Mais de 100 líderes religiosos são presos em protesto anti-ICE, nos EUA, no aeroporto de Minneapolis

 


Mais de 100 líderes religiosos foram presos nesta sexta-feira, 23, durante um protesto contra o Serviço de Imigração e Alfândega dos Estados Unidos (ICE, na sigla em inglês) no Aeroporto Internacional de Minneapolis-St. Paul. Segundo a emissora americana CBS News, o grupo apelava a companhias aéreas para que “se unissem aos cidadãos de Minnesota e exigissem que o ICE encerrasse imediatamente sua atuação em massa no estado”. Estima-se que 2.000 pessoas foram deportadas através do aeroporto, informou a CBS. 

Os líderes religiosos foram presos, durante um protesto contra a atuação do Serviço de Imigração e Alfândega dos Estados Unidos (ICE) no Aeroporto Internacional de Minneapolis–Saint Paul, no estado de Minnesota.

A manifestação fez parte de um dia de mobilizações batizado de “ICE OUT!” (“FORA ICE!”), marcado por paralisações, marchas e atos públicos contra a intensificação das operações anti-imigração determinadas pelo governo de Donald Trump.

Segundo os organizadores, os religiosos rezaram, cantaram hinos e compartilharam relatos de pessoas detidas pelo ICE enquanto trabalhavam ou se deslocavam para o aeroporto.

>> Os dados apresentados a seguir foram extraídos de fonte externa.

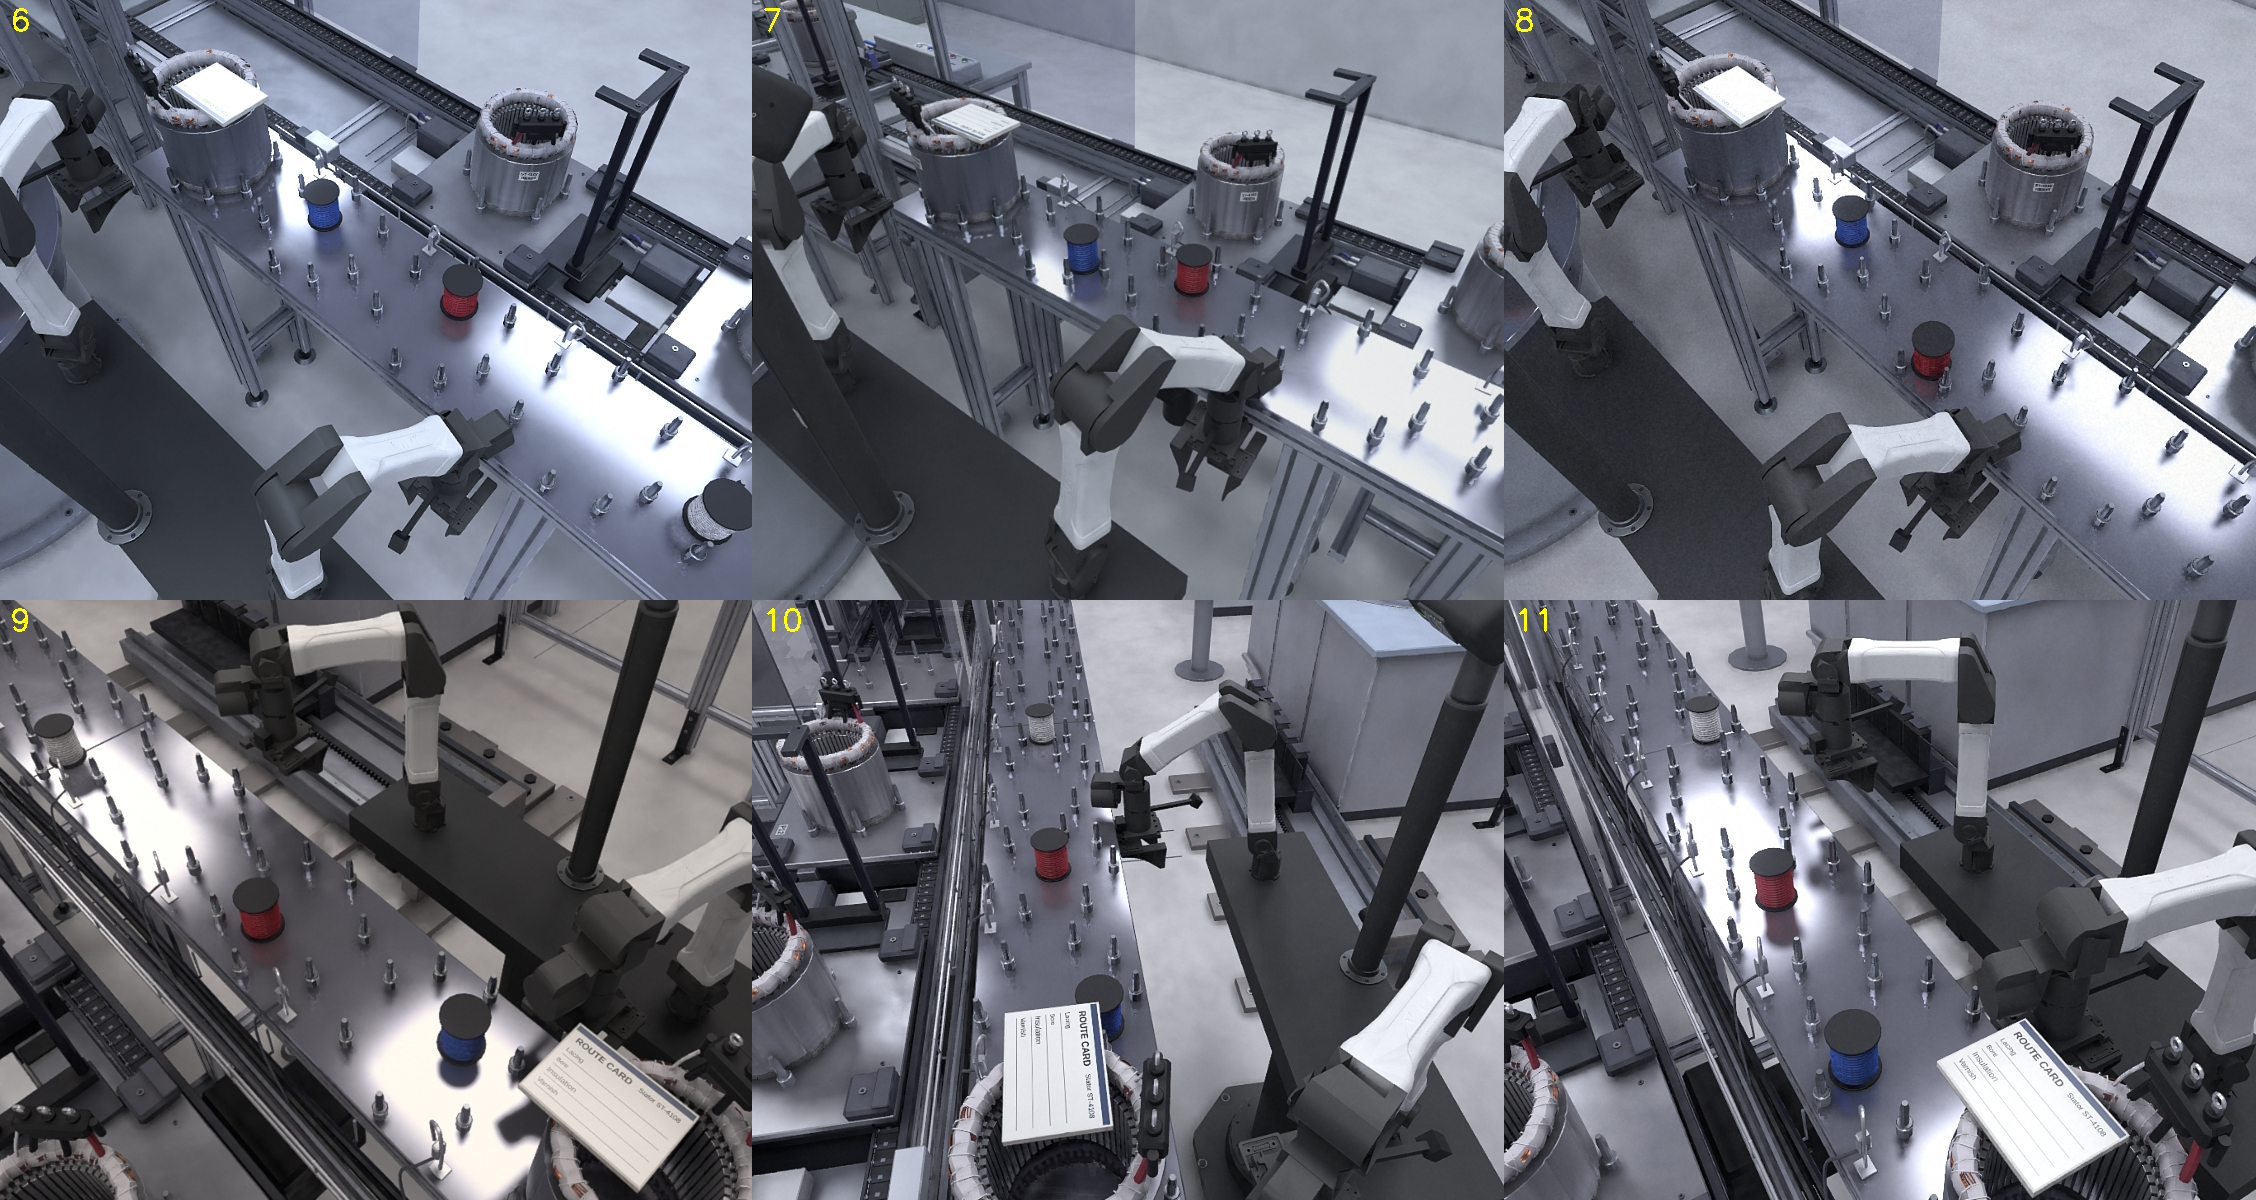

O grupo pedia que companhias aéreas, em especial a Delta e a Signature Aviation, pressionassem o governo federal a encerrar o aumento das operações migratórias no estado. A polícia local prendeu dezenas de manifestantes após eles se recusarem a desocupar uma via de acesso ao aeroporto.

A ação ocorreu em meio a semanas de tensão em Minneapolis, com confrontos entre agentes federais e manifestantes contrários à política de imigração do governo Trump. A mobilização também cobrou responsabilização legal pelo caso de Renee Good, cidadã americana morta a tiros por um agente do ICE.

Organizadores afirmaram que bares, restaurantes e lojas fecharam as portas ao longo do dia em sinal de protesto, em uma mobilização descrita como uma espécie de greve geral. Para líderes comunitários, a operação federal tem sido comparável a uma “invasão”, avaliação compartilhada por autoridades locais do Partido Democrata.

A ofensiva migratória em Minnesota foi justificada pela Casa Branca, em parte, por acusações de fraude envolvendo membros da comunidade somali no estado. Trump chegou a fazer declarações ofensivas contra imigrantes somalis, o que intensificou a reação popular. Desde então, protestos se espalharam pelas ruas da região, com denúncias de uso de gás lacrimogêneo e granadas de efeito moral por parte das forças de segurança.

Empresas de grande porte sediadas em Minnesota, como Target, Best Buy e General Mills, evitaram se posicionar publicamente sobre as operações do ICE. Parlamentares estaduais pressionam essas companhias a esclarecer quais orientações dão a funcionários em caso de abordagens de agentes migratórios em locais de trabalho.

Com Veja.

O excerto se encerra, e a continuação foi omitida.